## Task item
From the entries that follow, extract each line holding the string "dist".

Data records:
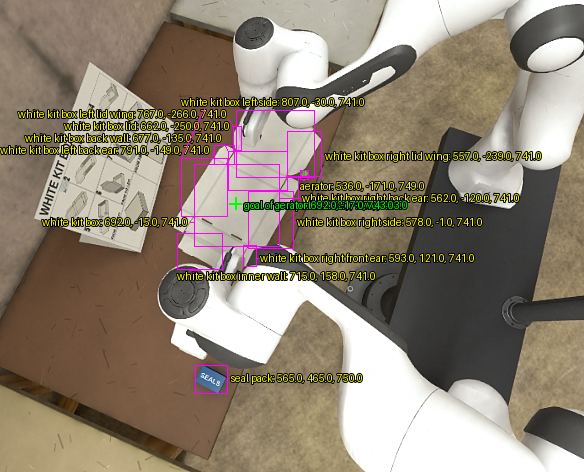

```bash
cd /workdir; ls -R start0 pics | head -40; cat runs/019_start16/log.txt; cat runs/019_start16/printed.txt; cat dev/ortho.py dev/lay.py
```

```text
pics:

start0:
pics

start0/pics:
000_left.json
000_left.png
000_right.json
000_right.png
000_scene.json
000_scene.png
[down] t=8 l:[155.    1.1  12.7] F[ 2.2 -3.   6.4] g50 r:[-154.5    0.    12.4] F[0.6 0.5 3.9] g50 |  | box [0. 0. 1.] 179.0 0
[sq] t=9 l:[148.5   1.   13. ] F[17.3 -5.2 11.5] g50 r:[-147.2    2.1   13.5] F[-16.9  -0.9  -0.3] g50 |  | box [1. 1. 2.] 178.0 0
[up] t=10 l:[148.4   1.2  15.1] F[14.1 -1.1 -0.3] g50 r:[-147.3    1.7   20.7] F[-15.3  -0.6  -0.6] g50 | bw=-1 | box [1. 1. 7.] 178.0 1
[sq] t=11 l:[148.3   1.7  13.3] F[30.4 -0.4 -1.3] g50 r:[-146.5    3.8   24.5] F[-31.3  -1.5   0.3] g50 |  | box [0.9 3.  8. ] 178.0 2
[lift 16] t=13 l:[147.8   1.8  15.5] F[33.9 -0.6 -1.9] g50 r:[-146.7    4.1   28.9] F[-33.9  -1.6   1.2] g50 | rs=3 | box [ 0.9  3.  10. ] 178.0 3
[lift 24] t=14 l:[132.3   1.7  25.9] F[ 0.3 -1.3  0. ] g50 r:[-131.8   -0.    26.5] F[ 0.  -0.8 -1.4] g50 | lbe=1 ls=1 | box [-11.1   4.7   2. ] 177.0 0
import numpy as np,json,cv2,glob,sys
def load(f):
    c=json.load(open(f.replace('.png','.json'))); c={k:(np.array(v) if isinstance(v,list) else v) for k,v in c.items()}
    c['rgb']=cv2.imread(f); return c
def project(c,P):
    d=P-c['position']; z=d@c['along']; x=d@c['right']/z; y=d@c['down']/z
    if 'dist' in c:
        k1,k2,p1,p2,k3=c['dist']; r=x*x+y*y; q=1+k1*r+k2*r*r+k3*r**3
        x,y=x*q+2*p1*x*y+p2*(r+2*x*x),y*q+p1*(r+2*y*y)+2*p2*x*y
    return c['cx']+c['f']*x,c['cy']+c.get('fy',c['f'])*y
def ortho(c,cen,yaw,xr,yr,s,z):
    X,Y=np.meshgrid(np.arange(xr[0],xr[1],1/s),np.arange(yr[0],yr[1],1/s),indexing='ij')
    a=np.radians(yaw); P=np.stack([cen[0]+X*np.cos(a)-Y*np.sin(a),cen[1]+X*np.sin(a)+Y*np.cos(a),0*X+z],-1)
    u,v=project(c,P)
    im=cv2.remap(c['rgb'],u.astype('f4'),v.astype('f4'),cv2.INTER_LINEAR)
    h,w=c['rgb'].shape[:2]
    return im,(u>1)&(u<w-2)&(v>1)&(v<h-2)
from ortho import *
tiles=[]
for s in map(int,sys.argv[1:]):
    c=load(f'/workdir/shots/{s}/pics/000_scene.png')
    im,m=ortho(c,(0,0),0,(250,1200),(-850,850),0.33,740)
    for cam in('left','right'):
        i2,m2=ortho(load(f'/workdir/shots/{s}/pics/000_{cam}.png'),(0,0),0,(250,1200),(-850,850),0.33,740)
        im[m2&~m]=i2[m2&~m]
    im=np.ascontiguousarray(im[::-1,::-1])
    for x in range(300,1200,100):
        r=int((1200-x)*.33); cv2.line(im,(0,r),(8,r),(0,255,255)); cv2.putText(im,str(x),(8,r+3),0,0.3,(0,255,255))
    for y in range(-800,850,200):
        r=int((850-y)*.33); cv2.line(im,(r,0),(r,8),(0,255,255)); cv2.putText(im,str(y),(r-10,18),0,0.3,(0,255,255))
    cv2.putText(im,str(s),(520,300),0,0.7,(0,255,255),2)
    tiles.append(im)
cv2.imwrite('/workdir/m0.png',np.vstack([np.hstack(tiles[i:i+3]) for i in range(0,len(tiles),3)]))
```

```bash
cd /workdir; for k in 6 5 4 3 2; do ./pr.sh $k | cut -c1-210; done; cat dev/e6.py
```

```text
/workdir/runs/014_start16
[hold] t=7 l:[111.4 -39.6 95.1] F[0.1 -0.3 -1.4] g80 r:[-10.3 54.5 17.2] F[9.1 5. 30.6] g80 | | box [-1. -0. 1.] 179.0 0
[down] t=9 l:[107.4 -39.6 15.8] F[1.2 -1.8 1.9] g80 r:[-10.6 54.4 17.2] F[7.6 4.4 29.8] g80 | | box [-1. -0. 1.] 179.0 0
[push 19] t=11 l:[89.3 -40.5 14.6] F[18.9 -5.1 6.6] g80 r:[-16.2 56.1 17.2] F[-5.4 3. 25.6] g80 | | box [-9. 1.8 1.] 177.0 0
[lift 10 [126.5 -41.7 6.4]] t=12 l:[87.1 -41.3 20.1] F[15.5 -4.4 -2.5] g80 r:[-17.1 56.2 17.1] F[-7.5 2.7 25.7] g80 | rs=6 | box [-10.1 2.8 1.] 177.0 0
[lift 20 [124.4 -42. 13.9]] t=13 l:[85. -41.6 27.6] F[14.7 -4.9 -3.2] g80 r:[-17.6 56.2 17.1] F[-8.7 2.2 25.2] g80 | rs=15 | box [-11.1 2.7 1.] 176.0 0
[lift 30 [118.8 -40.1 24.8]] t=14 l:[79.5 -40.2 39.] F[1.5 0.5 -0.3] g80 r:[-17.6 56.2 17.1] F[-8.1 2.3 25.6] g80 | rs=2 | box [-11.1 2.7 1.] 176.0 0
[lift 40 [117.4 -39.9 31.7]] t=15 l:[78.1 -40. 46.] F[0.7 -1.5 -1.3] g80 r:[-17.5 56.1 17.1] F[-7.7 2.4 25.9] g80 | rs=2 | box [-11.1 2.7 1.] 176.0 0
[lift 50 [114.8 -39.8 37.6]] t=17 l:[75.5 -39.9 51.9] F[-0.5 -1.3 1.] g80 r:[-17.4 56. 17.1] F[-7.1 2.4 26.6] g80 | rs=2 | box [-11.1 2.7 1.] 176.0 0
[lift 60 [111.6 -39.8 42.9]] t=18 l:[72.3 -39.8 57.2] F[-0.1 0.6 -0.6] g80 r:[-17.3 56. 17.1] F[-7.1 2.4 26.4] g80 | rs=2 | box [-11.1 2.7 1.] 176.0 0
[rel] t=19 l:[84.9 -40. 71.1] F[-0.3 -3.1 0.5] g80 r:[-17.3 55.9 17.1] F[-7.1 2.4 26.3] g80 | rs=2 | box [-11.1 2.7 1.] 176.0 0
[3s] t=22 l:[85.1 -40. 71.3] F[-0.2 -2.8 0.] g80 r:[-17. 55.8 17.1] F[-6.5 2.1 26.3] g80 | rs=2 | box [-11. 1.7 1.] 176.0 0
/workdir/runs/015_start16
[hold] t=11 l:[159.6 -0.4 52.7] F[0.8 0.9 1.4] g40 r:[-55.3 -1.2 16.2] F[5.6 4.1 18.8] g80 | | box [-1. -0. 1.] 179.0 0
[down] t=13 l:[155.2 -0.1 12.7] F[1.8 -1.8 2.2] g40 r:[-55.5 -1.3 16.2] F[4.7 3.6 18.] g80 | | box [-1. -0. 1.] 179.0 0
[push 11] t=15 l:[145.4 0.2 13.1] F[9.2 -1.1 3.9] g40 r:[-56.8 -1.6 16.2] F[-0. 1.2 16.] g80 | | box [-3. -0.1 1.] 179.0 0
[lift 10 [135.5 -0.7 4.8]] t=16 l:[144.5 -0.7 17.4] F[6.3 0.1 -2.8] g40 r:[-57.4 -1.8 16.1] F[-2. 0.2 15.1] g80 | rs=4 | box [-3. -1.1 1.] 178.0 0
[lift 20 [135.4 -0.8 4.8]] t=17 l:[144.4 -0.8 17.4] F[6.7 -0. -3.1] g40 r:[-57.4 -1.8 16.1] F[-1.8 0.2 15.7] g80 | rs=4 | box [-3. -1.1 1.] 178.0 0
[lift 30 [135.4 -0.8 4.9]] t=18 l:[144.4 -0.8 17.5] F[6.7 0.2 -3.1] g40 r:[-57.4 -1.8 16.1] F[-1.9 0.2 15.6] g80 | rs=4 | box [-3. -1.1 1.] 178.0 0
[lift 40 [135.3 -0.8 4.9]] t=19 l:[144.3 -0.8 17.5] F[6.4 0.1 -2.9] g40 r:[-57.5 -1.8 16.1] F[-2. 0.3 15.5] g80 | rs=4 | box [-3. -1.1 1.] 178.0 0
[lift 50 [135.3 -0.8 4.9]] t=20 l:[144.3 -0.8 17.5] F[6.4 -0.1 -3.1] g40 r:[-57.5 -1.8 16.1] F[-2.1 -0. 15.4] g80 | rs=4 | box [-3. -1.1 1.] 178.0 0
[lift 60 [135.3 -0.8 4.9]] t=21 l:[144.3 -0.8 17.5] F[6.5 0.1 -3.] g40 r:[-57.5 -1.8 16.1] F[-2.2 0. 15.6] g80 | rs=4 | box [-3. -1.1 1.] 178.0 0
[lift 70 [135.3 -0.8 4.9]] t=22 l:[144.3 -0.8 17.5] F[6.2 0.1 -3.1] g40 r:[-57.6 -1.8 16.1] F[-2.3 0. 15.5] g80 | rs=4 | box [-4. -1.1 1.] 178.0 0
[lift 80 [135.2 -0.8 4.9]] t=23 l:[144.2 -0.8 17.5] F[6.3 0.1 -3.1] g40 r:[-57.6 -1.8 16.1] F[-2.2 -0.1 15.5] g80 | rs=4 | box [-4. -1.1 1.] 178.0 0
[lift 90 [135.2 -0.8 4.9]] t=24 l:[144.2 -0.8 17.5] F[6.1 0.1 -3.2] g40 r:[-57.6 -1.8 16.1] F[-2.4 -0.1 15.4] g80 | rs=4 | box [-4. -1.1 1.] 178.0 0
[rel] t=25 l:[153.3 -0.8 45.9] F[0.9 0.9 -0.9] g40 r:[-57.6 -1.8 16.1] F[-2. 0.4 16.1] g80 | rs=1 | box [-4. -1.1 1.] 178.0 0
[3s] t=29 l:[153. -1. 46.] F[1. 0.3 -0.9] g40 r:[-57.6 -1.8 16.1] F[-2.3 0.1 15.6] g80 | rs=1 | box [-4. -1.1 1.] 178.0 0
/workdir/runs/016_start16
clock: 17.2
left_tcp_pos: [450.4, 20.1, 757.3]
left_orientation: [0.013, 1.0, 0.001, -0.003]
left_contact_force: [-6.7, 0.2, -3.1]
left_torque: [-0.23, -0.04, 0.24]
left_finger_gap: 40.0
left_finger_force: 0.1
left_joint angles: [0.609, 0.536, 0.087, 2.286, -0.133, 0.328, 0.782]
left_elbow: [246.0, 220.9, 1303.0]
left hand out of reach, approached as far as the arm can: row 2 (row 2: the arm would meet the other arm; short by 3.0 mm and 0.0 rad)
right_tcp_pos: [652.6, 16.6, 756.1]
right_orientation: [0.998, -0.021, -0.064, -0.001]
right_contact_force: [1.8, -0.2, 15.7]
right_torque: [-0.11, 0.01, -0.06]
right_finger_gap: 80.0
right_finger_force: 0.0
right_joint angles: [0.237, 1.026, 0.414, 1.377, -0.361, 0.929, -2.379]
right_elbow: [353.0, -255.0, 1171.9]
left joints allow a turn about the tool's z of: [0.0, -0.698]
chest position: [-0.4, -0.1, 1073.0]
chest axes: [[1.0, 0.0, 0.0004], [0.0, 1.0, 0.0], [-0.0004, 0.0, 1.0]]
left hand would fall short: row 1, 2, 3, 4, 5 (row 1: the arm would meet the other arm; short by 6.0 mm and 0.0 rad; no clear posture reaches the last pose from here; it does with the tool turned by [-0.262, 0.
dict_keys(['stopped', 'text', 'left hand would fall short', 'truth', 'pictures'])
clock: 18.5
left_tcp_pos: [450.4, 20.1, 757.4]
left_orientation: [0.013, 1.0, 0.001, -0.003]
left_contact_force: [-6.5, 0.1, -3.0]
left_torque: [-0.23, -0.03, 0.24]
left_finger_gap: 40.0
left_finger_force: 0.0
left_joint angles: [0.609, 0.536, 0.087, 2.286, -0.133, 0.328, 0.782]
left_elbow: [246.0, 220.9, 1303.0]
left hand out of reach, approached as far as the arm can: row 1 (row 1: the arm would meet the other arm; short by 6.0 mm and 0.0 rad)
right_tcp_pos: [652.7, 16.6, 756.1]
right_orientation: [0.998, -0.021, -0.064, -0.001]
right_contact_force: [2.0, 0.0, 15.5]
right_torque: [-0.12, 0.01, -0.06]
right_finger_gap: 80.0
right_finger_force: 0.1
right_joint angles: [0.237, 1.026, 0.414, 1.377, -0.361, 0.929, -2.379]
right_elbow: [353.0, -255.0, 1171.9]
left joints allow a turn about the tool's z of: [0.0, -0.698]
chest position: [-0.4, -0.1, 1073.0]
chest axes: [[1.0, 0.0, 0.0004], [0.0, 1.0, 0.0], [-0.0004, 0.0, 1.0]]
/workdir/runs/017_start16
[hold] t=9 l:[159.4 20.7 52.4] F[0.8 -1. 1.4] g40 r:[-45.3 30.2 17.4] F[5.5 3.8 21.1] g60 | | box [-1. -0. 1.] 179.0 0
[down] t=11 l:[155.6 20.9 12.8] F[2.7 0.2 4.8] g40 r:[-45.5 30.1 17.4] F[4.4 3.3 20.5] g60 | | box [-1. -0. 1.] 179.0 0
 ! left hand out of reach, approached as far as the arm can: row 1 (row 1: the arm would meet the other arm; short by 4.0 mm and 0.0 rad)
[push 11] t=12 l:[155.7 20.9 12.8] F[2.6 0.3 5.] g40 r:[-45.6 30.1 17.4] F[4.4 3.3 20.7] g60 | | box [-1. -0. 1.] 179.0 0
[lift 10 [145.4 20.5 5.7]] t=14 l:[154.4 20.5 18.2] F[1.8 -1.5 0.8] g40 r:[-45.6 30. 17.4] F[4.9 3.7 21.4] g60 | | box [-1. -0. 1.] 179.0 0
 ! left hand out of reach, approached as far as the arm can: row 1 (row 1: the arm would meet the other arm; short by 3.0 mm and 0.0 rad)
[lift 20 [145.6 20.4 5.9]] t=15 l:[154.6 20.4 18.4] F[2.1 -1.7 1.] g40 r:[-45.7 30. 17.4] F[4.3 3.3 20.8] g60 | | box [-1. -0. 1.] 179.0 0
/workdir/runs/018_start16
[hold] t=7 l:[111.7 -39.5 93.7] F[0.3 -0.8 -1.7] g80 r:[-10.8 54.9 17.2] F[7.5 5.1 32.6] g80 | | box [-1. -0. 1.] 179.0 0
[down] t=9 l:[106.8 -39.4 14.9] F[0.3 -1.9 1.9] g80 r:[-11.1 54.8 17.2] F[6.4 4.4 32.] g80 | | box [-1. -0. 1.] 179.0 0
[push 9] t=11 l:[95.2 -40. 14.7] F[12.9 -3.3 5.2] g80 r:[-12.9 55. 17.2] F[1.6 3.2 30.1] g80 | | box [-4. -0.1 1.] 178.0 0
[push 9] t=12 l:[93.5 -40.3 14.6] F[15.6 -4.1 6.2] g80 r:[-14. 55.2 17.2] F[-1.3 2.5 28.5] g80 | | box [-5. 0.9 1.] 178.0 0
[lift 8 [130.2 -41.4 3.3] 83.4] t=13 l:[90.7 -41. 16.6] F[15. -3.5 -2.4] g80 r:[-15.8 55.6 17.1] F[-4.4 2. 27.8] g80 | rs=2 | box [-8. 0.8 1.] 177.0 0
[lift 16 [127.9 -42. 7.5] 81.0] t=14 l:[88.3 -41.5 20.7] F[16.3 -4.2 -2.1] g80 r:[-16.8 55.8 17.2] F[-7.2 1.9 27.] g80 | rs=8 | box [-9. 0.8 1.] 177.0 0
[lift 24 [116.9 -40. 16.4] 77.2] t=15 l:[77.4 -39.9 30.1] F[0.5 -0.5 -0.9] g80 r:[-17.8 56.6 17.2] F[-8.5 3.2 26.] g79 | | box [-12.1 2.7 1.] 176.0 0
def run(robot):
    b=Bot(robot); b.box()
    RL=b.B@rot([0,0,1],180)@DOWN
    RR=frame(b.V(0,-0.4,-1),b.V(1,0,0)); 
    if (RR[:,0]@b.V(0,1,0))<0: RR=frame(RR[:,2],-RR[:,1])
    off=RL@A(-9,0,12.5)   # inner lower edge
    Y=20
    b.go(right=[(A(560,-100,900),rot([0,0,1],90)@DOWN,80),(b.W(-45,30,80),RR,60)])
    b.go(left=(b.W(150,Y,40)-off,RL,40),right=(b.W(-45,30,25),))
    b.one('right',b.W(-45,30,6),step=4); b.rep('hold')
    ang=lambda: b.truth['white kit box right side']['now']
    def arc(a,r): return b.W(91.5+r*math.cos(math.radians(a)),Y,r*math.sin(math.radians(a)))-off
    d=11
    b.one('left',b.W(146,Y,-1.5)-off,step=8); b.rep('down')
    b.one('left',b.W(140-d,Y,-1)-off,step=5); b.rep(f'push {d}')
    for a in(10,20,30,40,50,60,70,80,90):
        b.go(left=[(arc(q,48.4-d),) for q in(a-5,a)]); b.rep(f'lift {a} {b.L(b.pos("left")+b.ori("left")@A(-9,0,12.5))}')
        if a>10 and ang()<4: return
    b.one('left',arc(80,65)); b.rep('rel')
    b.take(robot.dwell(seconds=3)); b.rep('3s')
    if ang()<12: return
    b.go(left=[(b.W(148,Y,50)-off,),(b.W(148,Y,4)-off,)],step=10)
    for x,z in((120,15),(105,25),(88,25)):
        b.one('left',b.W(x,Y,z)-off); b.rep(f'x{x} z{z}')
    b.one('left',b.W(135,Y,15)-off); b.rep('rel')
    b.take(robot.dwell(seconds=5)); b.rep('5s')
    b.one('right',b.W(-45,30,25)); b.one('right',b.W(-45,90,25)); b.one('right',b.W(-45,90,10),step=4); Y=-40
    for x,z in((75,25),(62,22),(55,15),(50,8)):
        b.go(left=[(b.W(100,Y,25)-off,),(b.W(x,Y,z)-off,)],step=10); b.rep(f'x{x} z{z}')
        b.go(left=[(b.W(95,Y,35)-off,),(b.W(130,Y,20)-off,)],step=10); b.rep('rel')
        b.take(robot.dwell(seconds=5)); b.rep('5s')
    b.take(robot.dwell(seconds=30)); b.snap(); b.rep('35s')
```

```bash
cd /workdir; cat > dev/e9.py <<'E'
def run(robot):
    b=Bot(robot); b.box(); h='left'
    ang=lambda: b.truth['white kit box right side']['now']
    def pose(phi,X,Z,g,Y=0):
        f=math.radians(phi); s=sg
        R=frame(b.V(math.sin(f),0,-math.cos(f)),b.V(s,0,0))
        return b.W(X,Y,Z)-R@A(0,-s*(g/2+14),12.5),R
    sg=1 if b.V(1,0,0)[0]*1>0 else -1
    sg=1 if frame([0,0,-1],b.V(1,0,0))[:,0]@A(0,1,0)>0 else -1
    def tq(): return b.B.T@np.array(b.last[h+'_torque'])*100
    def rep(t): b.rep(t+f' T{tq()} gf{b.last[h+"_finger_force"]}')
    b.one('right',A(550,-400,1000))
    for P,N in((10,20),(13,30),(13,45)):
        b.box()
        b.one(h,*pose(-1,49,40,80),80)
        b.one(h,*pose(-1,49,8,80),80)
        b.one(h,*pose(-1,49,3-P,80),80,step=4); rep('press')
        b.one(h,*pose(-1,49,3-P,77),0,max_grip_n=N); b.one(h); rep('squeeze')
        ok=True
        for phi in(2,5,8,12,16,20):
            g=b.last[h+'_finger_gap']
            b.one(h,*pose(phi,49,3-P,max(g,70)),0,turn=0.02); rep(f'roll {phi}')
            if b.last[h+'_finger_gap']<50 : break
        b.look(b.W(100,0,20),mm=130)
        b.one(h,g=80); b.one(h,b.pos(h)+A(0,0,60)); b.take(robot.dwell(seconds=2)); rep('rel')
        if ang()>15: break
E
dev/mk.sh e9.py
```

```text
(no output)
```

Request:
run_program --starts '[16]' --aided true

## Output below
    if 'dist' in c:
        k1,k2,p1,p2,k3=c['dist']; r=x*x+y*y; q=1+k1*r+k2*r*r+k3*r**3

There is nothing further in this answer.